Die Handlung dümpelt in den ersten beiden Dritteln irgendwo zwischen belanglos und einschläfernd herum. Erst im letzten Drittel, als es endlich etwas spannender wurde, konnte das Buch mich noch packen. Das Ende hat wirklich Spaß bereitet! Die Charaktere haben sich etwas entwickelt, ihr Zusammenhalt wurde stärker, es wurde ein Geheimnis aufgedeckt und man war gespannt, wie es weitergeht. Blöderweise war’s dann aber auch schon vorbei.

“Die Fear Street entlangzugehen, zählte noch nie zu meinen bevorzugten Hobbys.

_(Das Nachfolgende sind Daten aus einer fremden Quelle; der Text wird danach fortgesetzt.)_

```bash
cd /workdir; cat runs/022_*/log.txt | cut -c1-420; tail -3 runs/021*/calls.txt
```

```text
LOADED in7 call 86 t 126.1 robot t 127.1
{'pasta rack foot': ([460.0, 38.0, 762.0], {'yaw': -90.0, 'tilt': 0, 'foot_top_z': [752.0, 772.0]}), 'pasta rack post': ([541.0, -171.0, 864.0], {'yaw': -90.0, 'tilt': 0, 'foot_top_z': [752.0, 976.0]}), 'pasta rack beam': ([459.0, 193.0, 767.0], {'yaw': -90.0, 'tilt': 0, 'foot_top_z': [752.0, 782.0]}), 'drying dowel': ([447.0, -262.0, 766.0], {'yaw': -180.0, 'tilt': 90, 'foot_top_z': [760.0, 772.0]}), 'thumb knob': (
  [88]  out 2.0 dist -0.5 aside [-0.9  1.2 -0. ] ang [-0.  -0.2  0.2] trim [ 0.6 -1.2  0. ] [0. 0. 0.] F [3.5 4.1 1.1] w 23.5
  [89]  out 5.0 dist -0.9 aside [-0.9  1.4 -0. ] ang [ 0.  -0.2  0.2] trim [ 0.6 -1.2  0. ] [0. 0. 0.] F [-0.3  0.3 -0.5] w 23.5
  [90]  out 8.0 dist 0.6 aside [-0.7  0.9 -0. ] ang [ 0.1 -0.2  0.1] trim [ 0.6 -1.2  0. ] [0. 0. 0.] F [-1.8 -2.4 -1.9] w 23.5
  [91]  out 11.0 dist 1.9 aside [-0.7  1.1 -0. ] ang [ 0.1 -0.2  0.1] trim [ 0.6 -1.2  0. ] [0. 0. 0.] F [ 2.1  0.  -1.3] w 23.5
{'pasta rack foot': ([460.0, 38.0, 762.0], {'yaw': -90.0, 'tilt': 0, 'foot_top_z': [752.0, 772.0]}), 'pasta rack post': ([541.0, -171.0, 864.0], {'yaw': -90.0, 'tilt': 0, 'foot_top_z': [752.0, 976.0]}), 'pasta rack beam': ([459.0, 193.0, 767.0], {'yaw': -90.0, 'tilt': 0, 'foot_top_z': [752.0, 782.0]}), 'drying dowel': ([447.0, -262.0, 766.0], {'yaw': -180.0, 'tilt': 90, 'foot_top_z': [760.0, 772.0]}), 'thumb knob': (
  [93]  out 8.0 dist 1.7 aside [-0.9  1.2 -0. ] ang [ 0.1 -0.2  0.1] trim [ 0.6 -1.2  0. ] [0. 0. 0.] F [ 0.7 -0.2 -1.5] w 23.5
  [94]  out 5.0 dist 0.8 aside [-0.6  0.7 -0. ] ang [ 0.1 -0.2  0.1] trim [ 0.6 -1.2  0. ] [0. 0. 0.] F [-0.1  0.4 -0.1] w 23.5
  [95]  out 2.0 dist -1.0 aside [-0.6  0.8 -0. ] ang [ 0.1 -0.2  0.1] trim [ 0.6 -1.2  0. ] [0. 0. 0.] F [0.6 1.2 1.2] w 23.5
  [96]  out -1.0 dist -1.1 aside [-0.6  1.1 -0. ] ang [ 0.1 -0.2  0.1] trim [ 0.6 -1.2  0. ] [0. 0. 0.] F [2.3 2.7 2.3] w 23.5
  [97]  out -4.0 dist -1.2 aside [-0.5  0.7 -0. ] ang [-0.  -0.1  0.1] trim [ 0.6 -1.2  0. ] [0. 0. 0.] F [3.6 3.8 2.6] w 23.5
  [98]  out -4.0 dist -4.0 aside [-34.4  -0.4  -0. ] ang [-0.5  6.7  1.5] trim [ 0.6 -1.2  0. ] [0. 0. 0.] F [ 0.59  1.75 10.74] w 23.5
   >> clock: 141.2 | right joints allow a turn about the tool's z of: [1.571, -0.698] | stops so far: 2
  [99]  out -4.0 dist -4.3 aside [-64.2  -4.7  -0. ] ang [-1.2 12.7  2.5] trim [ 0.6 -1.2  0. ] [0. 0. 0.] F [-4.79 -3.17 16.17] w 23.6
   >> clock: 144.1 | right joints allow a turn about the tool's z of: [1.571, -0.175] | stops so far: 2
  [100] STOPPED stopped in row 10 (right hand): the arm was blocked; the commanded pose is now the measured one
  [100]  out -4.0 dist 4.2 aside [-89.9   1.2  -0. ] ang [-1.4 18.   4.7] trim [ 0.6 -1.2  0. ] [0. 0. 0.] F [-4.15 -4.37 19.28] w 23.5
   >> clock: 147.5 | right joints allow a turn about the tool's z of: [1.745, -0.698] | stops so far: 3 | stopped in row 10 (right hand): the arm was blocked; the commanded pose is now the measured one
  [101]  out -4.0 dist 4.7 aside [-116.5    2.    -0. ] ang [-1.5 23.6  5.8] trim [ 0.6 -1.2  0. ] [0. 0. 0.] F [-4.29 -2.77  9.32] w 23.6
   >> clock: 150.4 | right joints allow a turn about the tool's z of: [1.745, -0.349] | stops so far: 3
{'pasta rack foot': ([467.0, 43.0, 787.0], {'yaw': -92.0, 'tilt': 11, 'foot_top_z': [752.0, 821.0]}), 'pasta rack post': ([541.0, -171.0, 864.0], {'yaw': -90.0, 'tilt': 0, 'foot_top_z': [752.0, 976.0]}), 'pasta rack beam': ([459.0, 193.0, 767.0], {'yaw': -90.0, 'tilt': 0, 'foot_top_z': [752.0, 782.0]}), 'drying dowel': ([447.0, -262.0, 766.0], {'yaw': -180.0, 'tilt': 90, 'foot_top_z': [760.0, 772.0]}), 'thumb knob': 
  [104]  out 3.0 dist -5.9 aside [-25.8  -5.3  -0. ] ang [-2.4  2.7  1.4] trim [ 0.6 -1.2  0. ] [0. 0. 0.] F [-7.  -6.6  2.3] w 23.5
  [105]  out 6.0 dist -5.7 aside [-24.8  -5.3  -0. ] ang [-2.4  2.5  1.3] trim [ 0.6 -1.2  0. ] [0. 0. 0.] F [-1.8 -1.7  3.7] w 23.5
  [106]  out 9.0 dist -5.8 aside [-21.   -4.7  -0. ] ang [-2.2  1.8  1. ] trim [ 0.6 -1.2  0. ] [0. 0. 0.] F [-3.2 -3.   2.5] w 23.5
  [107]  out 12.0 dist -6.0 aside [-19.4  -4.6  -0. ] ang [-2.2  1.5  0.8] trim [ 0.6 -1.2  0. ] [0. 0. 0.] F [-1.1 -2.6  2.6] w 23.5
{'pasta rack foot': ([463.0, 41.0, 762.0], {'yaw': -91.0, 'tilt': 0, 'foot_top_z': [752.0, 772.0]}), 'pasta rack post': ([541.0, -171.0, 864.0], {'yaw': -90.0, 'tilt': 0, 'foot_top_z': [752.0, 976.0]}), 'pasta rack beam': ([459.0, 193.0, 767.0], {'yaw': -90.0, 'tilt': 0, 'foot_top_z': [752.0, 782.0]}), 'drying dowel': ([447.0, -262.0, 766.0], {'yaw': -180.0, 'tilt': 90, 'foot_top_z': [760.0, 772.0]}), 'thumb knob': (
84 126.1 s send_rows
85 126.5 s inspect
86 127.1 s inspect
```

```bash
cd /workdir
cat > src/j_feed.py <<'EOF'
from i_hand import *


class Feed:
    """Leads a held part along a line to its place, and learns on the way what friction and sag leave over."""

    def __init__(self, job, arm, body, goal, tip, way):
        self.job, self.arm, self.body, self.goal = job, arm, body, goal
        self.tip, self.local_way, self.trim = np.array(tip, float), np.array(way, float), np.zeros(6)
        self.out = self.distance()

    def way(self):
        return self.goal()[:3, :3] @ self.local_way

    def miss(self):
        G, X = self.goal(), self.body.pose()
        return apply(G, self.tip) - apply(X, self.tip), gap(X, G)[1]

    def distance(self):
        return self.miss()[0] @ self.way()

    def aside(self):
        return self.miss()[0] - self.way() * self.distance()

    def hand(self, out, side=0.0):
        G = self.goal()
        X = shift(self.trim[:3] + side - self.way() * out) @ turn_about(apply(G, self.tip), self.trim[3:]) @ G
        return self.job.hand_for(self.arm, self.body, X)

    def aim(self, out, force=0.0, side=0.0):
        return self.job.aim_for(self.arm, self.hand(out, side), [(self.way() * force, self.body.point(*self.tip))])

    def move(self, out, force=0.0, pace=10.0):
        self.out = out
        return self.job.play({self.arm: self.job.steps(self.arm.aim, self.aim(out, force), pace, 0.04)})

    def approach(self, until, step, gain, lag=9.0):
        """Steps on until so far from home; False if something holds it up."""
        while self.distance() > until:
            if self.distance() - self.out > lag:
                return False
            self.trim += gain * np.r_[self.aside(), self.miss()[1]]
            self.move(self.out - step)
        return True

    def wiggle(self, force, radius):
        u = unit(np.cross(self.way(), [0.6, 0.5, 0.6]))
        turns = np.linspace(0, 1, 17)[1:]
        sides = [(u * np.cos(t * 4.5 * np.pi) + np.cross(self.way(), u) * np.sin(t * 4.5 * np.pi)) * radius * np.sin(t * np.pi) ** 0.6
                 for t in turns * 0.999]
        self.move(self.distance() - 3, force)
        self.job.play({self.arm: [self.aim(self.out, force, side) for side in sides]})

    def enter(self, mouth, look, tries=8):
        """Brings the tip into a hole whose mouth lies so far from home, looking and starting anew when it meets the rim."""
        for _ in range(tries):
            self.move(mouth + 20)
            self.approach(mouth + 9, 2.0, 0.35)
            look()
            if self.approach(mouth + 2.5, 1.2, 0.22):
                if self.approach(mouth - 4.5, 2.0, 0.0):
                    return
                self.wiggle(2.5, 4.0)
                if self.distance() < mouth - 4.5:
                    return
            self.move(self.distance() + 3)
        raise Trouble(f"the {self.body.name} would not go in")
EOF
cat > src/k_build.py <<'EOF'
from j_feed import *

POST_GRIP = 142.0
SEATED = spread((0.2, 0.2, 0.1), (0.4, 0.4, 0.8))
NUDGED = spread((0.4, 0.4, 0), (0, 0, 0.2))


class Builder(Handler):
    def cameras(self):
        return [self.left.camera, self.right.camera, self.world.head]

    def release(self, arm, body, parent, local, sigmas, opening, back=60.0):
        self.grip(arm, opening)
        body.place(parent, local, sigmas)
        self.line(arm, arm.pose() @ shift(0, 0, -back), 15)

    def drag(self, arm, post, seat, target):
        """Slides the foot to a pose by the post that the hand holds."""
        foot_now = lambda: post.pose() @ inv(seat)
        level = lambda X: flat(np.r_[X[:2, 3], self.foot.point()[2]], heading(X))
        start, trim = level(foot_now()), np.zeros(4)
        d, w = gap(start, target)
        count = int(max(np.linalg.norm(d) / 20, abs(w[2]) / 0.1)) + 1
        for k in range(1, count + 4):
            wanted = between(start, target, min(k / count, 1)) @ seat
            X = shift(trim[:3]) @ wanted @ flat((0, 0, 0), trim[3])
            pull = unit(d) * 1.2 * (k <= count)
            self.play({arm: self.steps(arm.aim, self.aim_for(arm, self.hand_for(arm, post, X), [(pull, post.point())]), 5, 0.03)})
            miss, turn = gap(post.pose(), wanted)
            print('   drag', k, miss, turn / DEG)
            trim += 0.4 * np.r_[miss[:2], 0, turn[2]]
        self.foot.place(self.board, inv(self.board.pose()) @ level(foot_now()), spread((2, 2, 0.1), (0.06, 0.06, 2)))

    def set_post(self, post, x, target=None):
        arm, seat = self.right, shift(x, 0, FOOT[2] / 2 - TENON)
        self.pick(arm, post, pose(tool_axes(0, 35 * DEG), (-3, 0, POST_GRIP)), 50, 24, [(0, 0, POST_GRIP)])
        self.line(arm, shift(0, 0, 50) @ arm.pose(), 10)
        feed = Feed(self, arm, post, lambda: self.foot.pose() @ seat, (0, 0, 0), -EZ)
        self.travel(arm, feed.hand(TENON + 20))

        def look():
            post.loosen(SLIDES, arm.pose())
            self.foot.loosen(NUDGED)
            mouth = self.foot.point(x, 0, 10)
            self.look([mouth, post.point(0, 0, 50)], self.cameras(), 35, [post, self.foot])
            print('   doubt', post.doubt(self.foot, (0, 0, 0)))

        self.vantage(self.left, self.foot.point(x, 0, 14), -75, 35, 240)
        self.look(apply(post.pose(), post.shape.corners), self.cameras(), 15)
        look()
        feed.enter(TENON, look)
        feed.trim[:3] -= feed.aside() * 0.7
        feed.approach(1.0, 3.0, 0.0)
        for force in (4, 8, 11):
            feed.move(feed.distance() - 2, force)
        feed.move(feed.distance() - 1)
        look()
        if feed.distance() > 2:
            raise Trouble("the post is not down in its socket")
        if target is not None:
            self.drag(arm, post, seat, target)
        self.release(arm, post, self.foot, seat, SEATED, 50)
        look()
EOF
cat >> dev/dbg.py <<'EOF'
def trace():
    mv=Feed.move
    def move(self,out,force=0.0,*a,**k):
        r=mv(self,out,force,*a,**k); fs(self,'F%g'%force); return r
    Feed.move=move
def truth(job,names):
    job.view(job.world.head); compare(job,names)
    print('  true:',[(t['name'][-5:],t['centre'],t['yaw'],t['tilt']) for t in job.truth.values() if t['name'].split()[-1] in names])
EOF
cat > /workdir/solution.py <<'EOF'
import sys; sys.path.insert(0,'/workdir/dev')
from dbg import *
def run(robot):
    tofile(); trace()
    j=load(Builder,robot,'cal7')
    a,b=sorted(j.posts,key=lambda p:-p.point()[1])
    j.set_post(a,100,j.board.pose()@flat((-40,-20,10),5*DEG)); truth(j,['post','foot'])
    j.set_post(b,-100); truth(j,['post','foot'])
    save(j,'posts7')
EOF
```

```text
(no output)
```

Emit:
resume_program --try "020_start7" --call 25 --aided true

Ich gehöre eher zu denen, die die Fear Street sehen und sich dann schnell mit eingezogenem Kopf durch die Allee des Vergessens davonmachen.” – S. 263

Der Schreibstil ist durchschnittlich gut und lässt sich angenehm lesen (wenn man mal von den Fußnoten absieht). Die Dialoge sind in meinen Augen allerdings nicht gut ausgearbeitet, oftmals habe ich mich gefragt, wer denn tatsächlich so spricht. Aber vielleicht ist auch das wieder ein Kunstschülerding, wer weiß. Der Humor entsprach so gar nicht meinem Geschmack, da er nicht natürlich und leicht, sondern gewollt und gekünstelt rüberkam.

Insgesamt hat das Buch gegen Ende noch die Kurve gekriegt, was allerdings nicht für eine gute Bewertung reicht. Dafür waren der Anfang und Mittelteil einfach zu schwach. Die Idee hatte Potential, doch dieses hat Susan Juby meiner Meinung nach nicht ausgeschöpft.

Fazit

Wenn ihr exzentrische Charaktere, ein etwas konfuses Setting und Fußnoten mögt, könnte dieses Buch etwas für euch sein. Mir allerdings hat nur das Ende wirklich gut gefallen, daher kann ich die Geschichte leider nicht weiterempfehlen.